Probabilistic life prediction of aircraft turbine disks requires the modeling of multiple complex random phenomena. The aim of the present paper is to develop a framework for probabilistic low cycle fatigue (LCF) life prediction using Bayes' theorem and to quantify the uncertainty of material properties, total inputs and model uncertainty resulting from creation of different deterministic models within a LCF regime. Further, based on experimental data of the turbine disk material (GH4133) tested at various temperatures, the capabilities of proposed probabilistic LCF life prediction framework are verified using four models (the viscosity-based model, generalized damage parameter, Smith-Watson-Topper (SWT) and plastic strain energy density (PSED)). Through updating the input parameters with new data, this probabilistic framework provides more valuable information for assessing the life of structures or materials, showing that the predicted distributions of fatigue life agree well with the experimental results. The results show that the viscosity-based model and the SWT model yield more satisfactory probabilistic life prediction results for GH4133 under different temperatures than the generalized damage parameter and PSED ones.

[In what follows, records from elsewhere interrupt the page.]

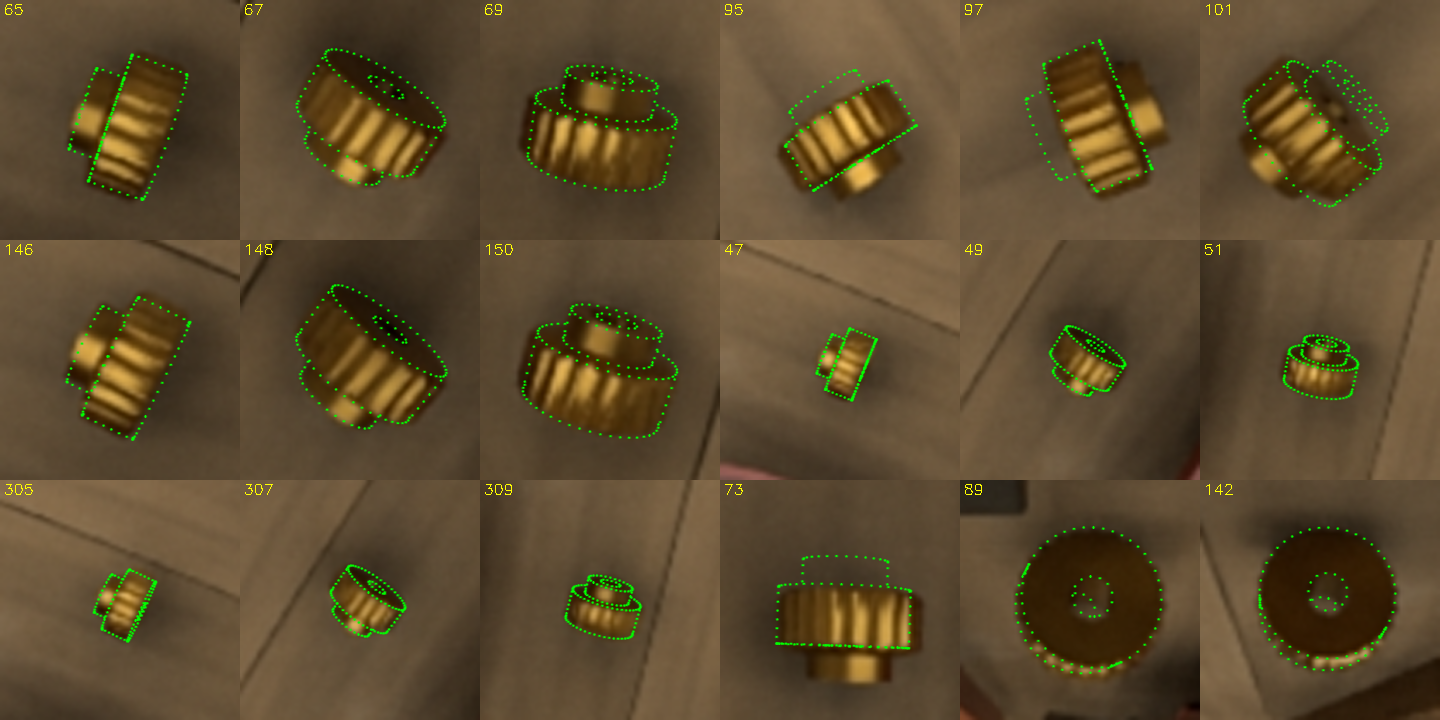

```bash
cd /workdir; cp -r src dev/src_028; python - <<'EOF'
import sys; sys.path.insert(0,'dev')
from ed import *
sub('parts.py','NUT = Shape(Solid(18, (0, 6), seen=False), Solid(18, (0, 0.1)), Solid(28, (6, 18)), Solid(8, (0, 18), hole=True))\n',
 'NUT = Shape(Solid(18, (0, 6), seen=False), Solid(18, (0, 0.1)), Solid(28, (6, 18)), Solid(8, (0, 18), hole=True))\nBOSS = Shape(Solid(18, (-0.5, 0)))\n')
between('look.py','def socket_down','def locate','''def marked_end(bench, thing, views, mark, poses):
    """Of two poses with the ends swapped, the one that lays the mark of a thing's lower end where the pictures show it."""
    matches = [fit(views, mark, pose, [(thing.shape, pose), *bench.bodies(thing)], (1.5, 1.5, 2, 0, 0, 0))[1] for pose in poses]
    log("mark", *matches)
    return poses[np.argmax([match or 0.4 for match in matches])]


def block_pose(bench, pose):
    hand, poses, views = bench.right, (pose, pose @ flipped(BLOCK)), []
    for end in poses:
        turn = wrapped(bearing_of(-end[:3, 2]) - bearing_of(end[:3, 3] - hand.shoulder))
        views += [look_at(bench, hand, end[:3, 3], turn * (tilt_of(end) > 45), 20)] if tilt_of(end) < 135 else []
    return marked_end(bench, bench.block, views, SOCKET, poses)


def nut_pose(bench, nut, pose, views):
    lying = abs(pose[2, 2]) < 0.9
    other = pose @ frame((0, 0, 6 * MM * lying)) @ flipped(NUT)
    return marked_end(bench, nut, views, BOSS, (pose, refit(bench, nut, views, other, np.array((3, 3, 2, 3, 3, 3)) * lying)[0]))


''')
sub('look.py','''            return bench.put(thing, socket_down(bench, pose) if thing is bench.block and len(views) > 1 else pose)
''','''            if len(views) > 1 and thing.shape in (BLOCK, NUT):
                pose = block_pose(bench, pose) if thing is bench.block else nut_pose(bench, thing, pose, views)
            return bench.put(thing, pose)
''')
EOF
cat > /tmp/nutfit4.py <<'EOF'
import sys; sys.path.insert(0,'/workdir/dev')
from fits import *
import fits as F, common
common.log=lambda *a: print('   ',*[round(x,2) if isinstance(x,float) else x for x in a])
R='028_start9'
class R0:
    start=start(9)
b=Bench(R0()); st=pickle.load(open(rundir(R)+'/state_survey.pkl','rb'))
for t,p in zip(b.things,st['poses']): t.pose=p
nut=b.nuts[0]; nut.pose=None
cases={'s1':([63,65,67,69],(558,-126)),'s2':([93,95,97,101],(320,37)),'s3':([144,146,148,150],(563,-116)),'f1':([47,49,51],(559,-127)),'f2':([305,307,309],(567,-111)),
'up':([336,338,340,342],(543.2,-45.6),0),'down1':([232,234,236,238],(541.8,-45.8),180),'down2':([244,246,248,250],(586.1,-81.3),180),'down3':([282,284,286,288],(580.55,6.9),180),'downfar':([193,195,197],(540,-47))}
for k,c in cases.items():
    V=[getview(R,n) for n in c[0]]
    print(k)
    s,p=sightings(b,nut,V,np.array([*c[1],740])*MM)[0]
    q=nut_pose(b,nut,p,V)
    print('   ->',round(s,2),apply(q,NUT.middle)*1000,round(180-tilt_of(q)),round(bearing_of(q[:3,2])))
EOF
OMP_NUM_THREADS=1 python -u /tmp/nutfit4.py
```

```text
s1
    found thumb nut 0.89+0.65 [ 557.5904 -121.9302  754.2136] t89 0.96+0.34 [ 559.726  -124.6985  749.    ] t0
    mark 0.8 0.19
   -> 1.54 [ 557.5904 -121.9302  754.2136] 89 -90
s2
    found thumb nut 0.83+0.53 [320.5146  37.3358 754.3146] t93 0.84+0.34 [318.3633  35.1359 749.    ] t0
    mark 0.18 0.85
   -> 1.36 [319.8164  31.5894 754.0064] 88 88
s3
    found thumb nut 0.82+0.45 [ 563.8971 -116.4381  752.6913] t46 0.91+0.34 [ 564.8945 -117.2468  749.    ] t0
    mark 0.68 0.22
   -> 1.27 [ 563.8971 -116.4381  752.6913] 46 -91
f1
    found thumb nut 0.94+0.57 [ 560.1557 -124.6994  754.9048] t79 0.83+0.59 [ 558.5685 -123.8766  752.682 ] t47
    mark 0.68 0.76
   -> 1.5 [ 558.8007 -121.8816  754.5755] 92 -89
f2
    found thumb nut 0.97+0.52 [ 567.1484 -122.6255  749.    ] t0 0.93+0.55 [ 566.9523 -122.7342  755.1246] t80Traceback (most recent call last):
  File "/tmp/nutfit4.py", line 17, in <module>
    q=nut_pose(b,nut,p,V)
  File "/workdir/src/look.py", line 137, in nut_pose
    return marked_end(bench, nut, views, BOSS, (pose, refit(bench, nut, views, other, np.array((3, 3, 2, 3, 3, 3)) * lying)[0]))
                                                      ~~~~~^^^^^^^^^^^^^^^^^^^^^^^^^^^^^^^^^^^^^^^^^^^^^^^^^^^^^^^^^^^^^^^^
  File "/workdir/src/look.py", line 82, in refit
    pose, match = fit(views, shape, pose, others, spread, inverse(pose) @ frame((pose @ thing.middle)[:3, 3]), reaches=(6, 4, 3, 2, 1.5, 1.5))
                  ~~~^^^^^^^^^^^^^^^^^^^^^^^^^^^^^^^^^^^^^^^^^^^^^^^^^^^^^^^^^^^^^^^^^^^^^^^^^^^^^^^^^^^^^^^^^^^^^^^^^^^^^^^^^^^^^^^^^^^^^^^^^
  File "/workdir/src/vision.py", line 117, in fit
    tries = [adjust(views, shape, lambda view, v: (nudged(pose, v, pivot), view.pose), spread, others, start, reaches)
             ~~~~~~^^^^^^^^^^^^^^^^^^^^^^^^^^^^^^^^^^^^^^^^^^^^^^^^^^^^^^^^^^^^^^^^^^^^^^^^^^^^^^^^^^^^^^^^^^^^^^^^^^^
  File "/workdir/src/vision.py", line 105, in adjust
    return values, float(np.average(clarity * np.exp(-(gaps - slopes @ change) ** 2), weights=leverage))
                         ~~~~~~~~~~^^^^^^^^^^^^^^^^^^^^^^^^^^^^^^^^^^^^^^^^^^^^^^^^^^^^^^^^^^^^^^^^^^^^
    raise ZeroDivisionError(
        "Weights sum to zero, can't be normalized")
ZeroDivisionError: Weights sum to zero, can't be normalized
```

机译:飞机涡轮机磁盘的概率预测需要多种复杂随机现象的建模。本文的目的是利用贝叶斯定理制定概率概率低周期疲劳(LCF)寿命预测的框架,并通过在LCF制度内创建不同确定性模型的不同确定模型产生的材料特性,总输入和模型不确定性的不确定性。此外,基于在各种温度测试的涡轮盘材料(GH4133)的实验数据,使用四种模型(基于粘度的模型,广义损伤参数,史密斯 - Watson-Topper()验证了所提出的概率LCF寿命预测框架的能力。 SWT)和塑料应变能量密度(PSED))。通过使用新数据更新输入参数,该概率框架提供了更多有价值的信息,用于评估结构或材料的寿命,表明预测的疲劳生活分布与实验结果很好。结果表明,基于粘度的模型和SWT模型在不同温度下的GH4133比广义损伤参数和PSED损伤的不同温度下的概率寿命预测结果更加令人满意。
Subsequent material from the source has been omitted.